Author and editor form a bond as Smale does his best to work out the very personal nature of the narrative.  The manuscript is about his difficult relationship with his mother. 

Smale’s title is “The Quarantine.”  It is about a son who locks himself and his mother in a room until he can get her to divulge the secrets he knows lurks somewhere within her soul.  If he can find what haunts his mother, then maybe he’ll truly know the woman.

As Smale rewrites, his personal relationships are challenged.  His boyfriend grows distant and his mother won’t read the book.  But after Smale discovers a family secret, he has a personal breakthrough, which gives Mrs. Onassis the ending she had hoped for.

This story exploits a clever premise and delivers a charming, believable relationship with the famous first lady and Doubleday editor.  I really enjoyed dropping into Mrs. Onassis’ life as Smale’s editor. 

Author Rowley captures her voice and mannerism.  Albeit fictional, it is a glimpse into what her private life might have been like as she tried to blend into New York City and live like a normal person with a job that matters.  Rowley clearly did a great deal of research about Mrs. Onassis.

As Mrs. Kennedy Onassis — the first lady who served as a mother and role model to the country during her husband’s short term — guides Smale through the rewrite, he gets a fresh perspective about the narrative of the past and lessons on how to move forward with dignity and grace.  

At times, I felt the story was an extended metaphor.  The desire we have for the perfect mother who helps us edit our life and work out the ending with respect and unconditional love.  Is Mrs. Onassis a figment of Smale’s imagination?
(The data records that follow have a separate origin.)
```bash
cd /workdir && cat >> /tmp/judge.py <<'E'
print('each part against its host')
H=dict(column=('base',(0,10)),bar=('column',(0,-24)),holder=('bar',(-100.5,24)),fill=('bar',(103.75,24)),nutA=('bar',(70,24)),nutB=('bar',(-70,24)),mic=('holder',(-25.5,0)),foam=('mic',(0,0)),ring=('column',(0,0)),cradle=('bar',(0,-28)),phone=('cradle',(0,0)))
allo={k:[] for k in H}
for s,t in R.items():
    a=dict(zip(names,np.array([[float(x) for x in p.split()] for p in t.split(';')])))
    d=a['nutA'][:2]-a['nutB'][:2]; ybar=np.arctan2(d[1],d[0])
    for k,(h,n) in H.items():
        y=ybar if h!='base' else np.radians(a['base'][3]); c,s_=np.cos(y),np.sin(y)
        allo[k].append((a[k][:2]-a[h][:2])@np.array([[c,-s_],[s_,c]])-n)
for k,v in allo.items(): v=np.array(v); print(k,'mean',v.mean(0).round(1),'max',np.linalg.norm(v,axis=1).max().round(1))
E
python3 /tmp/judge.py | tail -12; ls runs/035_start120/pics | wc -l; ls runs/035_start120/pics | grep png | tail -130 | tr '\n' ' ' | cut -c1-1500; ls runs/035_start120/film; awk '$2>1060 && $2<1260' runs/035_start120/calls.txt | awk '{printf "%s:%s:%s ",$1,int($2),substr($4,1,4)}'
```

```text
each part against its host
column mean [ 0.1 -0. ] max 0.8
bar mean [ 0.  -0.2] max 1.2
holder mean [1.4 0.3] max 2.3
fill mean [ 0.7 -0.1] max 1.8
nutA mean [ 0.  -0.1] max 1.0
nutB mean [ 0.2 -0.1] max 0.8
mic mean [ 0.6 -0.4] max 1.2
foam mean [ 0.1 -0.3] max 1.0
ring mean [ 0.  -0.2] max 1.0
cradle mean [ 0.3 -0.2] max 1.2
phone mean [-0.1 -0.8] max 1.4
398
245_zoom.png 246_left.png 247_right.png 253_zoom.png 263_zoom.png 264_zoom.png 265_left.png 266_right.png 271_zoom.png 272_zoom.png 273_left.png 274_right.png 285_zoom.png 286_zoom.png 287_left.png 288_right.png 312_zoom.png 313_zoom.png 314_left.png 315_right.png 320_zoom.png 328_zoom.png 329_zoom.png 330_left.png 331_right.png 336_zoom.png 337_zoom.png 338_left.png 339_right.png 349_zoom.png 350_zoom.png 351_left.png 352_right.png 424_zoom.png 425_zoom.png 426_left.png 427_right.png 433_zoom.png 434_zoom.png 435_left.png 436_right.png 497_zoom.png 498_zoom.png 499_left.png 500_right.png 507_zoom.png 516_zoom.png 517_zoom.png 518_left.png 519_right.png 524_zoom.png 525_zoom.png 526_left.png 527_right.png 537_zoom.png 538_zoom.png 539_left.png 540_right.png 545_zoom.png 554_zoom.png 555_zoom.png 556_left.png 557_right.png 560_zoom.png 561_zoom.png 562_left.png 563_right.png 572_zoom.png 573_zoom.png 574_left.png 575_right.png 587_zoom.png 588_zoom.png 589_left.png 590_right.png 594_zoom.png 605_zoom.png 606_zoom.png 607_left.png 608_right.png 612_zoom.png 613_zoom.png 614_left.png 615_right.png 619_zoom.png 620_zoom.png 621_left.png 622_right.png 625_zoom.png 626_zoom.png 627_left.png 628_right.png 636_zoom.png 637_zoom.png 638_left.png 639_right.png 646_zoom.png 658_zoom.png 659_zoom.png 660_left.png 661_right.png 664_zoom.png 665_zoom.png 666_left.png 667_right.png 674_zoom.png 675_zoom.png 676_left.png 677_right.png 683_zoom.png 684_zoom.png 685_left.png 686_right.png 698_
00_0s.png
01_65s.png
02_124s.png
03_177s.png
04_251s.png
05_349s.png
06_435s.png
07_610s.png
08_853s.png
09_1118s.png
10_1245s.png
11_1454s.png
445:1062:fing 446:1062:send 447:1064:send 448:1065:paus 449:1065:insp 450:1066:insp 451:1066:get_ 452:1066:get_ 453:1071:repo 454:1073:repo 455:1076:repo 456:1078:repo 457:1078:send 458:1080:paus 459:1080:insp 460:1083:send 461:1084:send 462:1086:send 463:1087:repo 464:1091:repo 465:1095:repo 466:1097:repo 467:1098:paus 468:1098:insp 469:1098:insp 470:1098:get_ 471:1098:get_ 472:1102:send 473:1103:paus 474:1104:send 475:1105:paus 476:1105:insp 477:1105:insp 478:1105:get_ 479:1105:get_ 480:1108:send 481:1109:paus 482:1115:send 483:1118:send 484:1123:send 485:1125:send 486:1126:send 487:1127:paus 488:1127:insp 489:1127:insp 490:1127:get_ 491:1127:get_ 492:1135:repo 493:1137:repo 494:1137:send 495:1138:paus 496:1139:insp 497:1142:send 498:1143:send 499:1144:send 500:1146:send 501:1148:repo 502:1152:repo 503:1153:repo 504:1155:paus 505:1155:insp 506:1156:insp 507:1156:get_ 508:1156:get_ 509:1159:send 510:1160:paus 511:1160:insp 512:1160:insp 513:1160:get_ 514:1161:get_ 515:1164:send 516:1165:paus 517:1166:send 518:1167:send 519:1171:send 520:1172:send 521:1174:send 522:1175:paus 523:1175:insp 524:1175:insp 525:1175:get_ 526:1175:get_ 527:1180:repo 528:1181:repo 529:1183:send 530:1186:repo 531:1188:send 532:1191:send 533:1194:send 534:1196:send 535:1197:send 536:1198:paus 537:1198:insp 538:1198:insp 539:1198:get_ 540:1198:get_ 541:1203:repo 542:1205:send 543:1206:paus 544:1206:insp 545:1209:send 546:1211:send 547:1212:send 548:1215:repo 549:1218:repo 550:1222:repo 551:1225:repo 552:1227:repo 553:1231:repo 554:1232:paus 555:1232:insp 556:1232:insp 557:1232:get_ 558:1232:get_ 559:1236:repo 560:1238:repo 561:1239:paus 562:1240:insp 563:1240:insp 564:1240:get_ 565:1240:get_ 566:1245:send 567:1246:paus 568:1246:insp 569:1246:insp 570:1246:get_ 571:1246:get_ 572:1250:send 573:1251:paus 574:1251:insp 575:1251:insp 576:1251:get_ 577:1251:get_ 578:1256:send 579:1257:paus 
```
The Editor is a nice blending of a well-known notable person of the world into a fictional story.   As slight as the plot is, Mrs. Onassis is an inspired conceit as Smale comes to terms with understanding the past and the roles we play.  However, if Mrs. Onassis were not the editor in the story, I’m not sure the novel would work.

Mrs. Onassis serves as the catalysis for Smale to discover a new admiration for his mother, healing and writing. 

Our parents are not perfect, but they are our parents, and they are just people with flaws and a past, who are also products of their time and place on the planet.